The seed of the gospel that grows by the power of the Spirit creates holiness. Holiness is the umbrella term for the fruit that we are to bear. This is how God defines the church of Corinth when he opens his letter:
‘To the church of God in Corinth, to those sanctified in Christ Jesus and called to be his holy people, together with all those everywhere who call on the name of our Lord Jesus Christ—their Lord and ours.’ (1 Corinthians 1:2)
‘Sanctified in Christ’
In this context, sanctified is being used to teach that Christians are chosen and set apart for God. ‘In Christ’ - when we receive Christ - we now belong to God. Through Christ - His death for us - we have been redeemed and purchased by and for God.
‘Called to be His holy people’
To be holy, like sanctified, means to be set apart from the world in order to be set apart for God. Here the emphasis is on new behaviour and attitudes. God, by the Spirit, is leading us to live out our holiness as we bear the fruit of holiness. Our being ‘sanctified’ (chosen for God) will be seen in our holiness of life because those who are ‘in Christ’ have been ‘born again’ of the Spirit, who will bear fruit in His people.
Response
Today, we have read of a farmer who found no fruit on a tree. Jesus is using this parable in order to challenge the religious leaders of His day; they were unfruitful as they lived in hypocrisy and rejected Him. In our last two devotionals, we saw how Jesus challenged their self-righteousness with the repeated phrase, ‘But unless you repent, you too will all perish (13:3, 5). In today’s parable, we are seeing this theme continued. God wants them to come back to Him and He will bear good fruit in them.
However, this is also a challenge to all Christians - are we bearing fruit? Holiness - a life of devotion to God - is the fruit that God wants to see in His people and can this be said of us? Are there areas of your life that you are reserving for yourself rather than surrendering all to Christ? How do you need to respond today?

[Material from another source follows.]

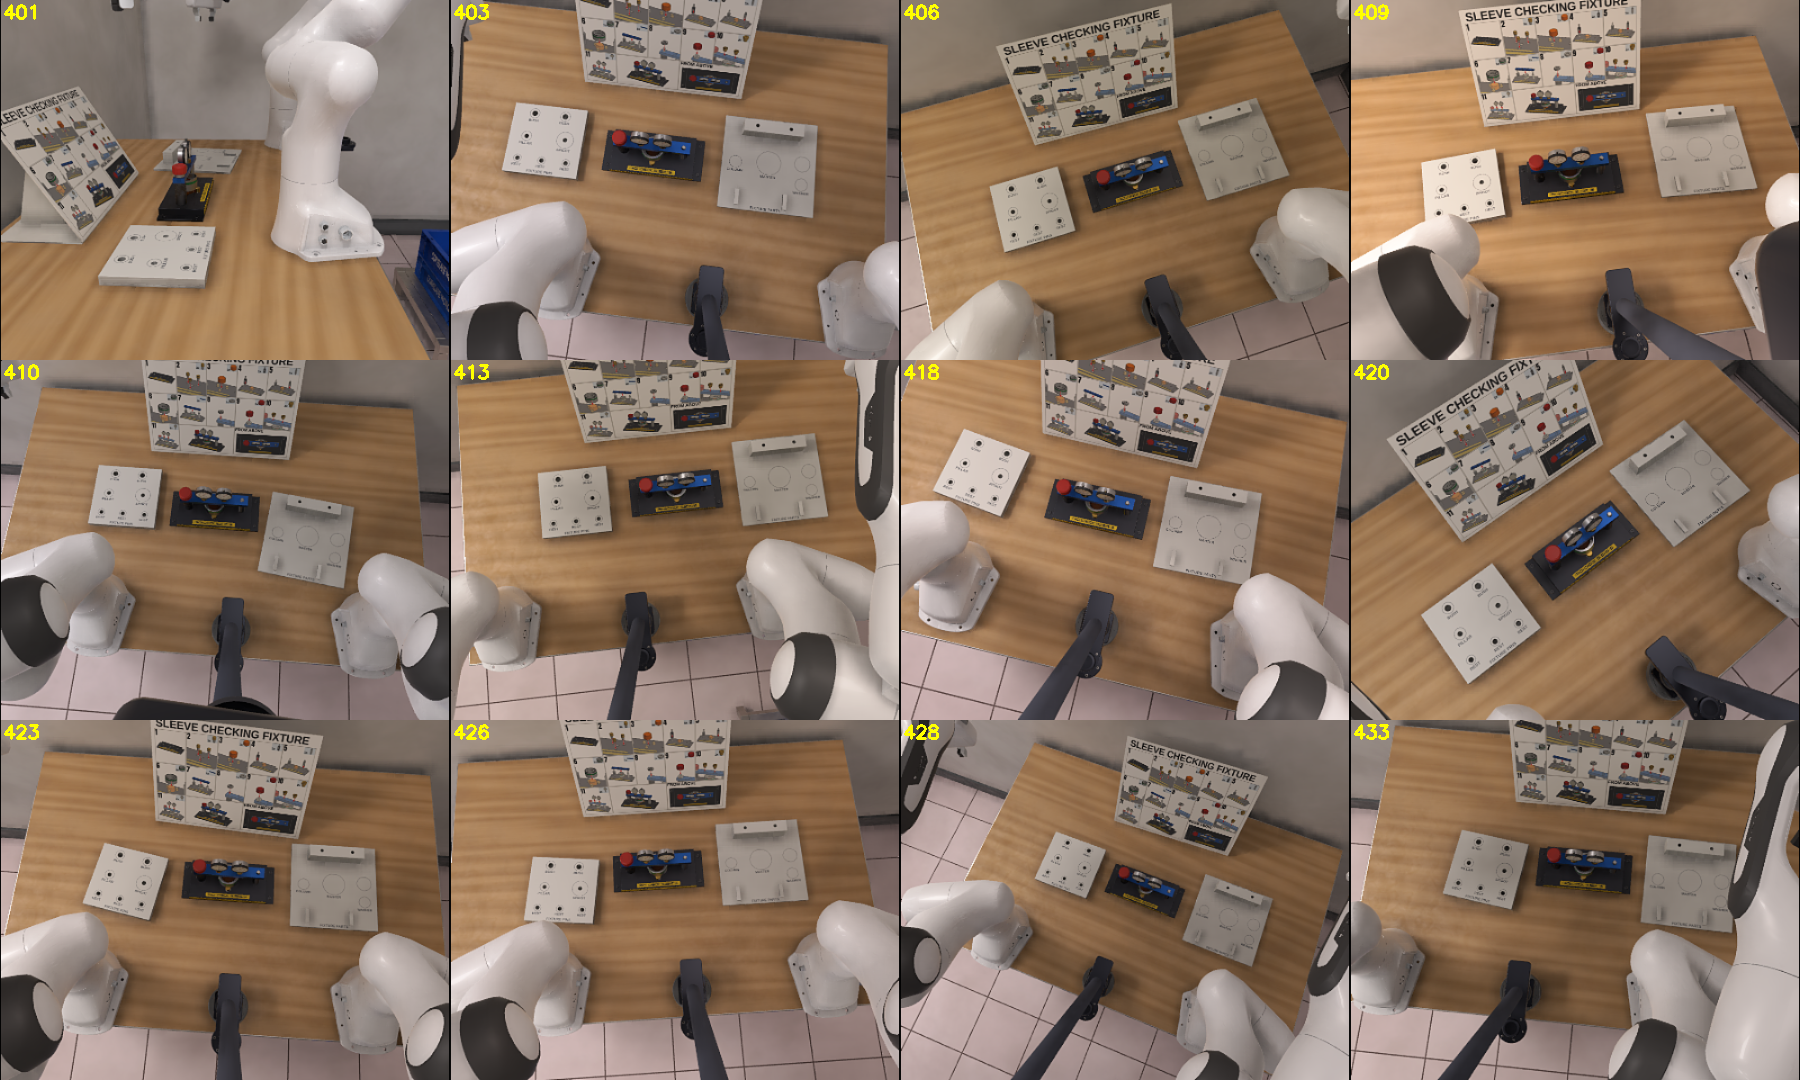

COMMUNITY GROUP NOTES AND STUDY
1. Notices
It might be good to begin with notices. Please share from this week’s Church News.
2. Icebreaker
How has God been speaking to you from His Word this week and how has this helped you?
3. Worship together
Let’s begin our time together by lifting our eyes and hearts to worship our great God. Perhaps you have readings and songs that you would like to use together. Let’s be open to the gifts that the Spirit wants to give in order to encourage one another.
4. Study and pray together
Our message on Sunday was entitled, How to become a fruitful tree. In this section, we see how we are to become fruitful trees and help others to become fruitful trees through ‘digging and fertilising’.
Please read Luke 13:1-9, and discuss:
What would you say is the main message and application of Luke 13:1-9?
Did God speak to you about anything specifically from Sunday’s message?
What is the shared lesson and application of the three parabolic stories of Pilate’s killings, the falling tower and the unfruitful tree?
In what specific ways are you prone to self-righteousness and pride?
Who is The Parable of the unfruitful tree aimed at? and why can’t it be, principally, about Christians (See 1 John 3:9-10, Luke 6:43-45)?
How is a Christian to apply this parable of the unfruitful tree?
SIV - How can ‘digging round the tree and fertilising it’ be applied to how we seek to bring people to Jesus?
SIV - Do we have any stories of how we have ‘Served, Invested, and inVited’ recently?
SIV - Spend some time together talking and praying about who and how you are seeking to bring your community to Jesus.
Let’s pray together that, this week, we will have opportunities to SIV; and pray for anything else that's come out of our time in God’s Word.